Published online by Cambridge University Press: 07 September 2010
Black jasper with applied white jasper reliefs. Height 25.2 cm. C.20–1984.
Jasper is a fine, white, dry-bodied stoneware developed by Wedgwood between 1772 and 1775. It contains barium sulphate and can be tinted with metallic oxides to produce blue, sage-green, lilac, black and other colours. At first Wedgwood used jasper for intaglios, cameos and portrait medallions, but from the early 1780s he introduced teawares, vases and other ornamental wares in the new body.
Wedgwood's greatest technical achievement in jasper was his copy of the Roman cameo-glass Portland Vase. The dowager Duchess of Portland, who purchased it from Sir William Hamilton in 1784, died in 1785, and a year later Wedgwood borrowed the vase from her son, the third Duke of Portland. After studying it thoroughly, Wedgwood, his son Josiah II and his modellers Webber and Hackwood, experimented for three years before the first successful copy was achieved in the late summer of 1789. The exact number of Portland copies made in this ‘first edition’ before Wedgwood's death is not known. Surveys of extant vases and documents in the Wedgwood archives indicate that it was between forty and fifty, some of which were faulty.

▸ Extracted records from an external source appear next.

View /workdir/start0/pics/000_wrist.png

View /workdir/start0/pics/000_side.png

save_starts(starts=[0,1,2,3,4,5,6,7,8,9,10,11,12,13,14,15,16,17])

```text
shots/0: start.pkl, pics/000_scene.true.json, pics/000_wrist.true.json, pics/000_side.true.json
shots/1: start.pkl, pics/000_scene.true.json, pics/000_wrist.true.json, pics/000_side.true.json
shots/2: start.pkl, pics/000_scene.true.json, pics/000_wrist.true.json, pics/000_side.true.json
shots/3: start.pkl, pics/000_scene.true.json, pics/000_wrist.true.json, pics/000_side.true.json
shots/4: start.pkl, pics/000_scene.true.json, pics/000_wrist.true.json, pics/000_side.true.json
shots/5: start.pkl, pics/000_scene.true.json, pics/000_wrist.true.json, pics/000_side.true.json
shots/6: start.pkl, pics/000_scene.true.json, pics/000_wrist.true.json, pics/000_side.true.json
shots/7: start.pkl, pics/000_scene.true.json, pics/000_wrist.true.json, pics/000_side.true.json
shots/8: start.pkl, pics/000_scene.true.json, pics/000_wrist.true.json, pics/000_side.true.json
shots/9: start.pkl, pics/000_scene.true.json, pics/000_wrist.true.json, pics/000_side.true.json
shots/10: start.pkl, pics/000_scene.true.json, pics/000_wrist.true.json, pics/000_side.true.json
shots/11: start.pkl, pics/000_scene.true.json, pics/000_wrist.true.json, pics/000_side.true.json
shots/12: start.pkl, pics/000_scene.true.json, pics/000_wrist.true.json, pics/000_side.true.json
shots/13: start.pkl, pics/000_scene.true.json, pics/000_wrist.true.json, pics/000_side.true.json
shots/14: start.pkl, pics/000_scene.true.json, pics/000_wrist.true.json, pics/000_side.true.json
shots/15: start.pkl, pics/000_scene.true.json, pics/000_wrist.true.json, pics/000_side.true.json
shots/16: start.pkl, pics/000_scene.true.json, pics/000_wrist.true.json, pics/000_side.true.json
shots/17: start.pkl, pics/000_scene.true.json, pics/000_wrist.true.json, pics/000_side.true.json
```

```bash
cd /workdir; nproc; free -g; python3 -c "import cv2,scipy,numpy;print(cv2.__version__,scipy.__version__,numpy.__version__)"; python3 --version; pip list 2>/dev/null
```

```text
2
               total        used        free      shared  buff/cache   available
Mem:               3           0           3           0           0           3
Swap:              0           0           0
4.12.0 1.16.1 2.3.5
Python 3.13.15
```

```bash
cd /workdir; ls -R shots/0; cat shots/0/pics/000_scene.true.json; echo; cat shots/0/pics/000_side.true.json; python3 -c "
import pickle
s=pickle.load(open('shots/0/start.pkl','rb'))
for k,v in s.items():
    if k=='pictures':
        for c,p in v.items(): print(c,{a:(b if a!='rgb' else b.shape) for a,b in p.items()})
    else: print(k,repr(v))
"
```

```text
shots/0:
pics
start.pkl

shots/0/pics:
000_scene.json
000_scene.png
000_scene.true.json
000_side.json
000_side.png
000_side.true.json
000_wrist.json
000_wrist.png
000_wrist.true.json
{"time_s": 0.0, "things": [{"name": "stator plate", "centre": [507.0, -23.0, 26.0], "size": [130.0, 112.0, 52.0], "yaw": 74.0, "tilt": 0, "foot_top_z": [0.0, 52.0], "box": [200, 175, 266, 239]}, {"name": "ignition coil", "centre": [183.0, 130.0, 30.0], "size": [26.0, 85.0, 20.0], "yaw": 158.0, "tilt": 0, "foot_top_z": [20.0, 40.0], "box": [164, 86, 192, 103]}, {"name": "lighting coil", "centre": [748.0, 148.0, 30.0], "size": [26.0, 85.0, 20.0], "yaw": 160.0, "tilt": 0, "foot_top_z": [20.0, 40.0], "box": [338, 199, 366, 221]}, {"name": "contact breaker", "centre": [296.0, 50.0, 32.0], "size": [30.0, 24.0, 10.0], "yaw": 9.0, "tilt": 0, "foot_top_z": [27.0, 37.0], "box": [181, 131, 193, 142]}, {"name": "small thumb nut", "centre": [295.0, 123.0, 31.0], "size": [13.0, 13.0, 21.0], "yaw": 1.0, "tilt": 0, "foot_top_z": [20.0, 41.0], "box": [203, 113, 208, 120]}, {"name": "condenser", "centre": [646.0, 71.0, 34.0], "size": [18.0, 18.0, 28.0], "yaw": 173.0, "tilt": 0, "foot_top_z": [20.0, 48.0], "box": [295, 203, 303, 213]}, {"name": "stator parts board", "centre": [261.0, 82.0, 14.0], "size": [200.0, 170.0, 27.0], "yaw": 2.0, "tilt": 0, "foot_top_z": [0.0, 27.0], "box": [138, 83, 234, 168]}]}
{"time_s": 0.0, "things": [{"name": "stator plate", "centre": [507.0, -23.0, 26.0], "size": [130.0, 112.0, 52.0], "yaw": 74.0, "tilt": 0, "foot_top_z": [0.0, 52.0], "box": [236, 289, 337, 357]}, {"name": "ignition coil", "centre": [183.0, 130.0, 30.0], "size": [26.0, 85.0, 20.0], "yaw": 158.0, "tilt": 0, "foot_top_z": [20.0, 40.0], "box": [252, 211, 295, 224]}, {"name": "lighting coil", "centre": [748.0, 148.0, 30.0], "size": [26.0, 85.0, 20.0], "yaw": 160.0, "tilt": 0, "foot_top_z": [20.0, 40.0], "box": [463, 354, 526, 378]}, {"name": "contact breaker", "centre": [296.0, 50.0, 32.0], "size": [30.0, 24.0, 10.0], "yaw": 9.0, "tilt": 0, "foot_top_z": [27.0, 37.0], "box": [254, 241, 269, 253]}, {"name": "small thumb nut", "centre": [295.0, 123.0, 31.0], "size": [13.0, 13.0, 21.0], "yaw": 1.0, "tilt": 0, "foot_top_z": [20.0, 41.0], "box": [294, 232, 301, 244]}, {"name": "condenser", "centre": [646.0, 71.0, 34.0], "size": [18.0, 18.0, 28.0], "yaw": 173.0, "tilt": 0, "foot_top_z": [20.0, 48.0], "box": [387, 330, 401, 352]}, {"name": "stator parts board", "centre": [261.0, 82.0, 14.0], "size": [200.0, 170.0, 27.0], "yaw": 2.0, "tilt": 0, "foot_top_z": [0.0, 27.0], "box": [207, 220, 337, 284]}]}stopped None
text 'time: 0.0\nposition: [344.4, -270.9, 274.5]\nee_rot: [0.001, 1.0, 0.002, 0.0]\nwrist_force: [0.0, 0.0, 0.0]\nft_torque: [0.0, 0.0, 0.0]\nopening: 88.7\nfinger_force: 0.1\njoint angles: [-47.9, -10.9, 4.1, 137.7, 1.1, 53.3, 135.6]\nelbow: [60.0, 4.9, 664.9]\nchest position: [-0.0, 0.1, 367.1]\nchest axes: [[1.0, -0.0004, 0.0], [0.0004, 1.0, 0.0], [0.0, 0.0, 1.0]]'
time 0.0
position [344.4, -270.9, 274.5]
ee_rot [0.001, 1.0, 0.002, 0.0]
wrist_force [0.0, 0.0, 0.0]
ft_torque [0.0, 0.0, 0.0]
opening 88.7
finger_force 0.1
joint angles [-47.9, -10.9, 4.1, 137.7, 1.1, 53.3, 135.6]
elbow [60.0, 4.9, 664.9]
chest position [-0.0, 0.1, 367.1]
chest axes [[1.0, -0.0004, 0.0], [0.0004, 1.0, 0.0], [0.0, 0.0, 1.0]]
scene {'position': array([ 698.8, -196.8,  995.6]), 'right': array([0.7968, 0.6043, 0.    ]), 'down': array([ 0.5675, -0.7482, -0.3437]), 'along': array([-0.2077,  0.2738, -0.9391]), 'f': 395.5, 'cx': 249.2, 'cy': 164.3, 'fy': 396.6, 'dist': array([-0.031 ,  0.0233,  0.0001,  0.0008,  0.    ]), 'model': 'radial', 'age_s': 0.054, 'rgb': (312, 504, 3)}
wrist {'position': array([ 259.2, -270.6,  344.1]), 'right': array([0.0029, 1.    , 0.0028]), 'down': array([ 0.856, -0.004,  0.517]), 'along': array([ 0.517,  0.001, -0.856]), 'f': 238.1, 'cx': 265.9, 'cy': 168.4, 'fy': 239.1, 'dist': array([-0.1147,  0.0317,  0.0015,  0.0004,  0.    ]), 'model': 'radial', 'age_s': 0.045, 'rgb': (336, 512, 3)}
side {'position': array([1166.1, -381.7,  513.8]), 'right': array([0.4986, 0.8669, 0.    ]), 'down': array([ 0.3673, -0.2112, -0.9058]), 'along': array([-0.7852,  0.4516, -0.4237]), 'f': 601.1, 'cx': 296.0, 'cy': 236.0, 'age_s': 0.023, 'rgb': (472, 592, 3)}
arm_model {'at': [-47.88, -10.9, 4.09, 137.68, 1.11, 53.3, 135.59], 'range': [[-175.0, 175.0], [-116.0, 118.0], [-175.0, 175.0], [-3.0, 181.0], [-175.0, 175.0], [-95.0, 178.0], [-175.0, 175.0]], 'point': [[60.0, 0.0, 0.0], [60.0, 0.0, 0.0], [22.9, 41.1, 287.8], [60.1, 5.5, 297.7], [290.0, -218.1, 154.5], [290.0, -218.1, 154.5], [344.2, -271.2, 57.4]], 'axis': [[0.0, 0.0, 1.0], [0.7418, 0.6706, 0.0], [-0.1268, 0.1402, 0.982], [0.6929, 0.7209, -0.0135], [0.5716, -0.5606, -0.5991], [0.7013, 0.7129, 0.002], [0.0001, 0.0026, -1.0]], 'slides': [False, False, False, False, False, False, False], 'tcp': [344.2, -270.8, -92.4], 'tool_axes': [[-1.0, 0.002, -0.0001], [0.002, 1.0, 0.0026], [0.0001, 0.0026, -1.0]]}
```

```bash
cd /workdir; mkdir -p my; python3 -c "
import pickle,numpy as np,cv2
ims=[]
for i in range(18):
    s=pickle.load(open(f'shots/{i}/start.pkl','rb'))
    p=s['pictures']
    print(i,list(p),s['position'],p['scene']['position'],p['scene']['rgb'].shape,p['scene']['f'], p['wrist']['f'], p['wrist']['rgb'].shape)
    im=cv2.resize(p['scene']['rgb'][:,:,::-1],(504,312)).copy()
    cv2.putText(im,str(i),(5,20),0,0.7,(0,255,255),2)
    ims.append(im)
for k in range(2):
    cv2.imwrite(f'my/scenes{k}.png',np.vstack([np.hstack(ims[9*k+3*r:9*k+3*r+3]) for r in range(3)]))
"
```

This example is believed to be the vase sent by Wedgwood to his friend and medical adviser, Dr Erasmus Darwin of Derby in September 1789. Failing that, it must have been given to him shortly after, for there is no evidence that he purchased a Portland copy. After his death at Breadsall Priory, Derbyshire in 1802, the vase and its travelling case remained there in the possession of his unmarried daughter, Emma, who died in 1818 bequeathing it to her brother, Sir Francis Sacheverell Darwin.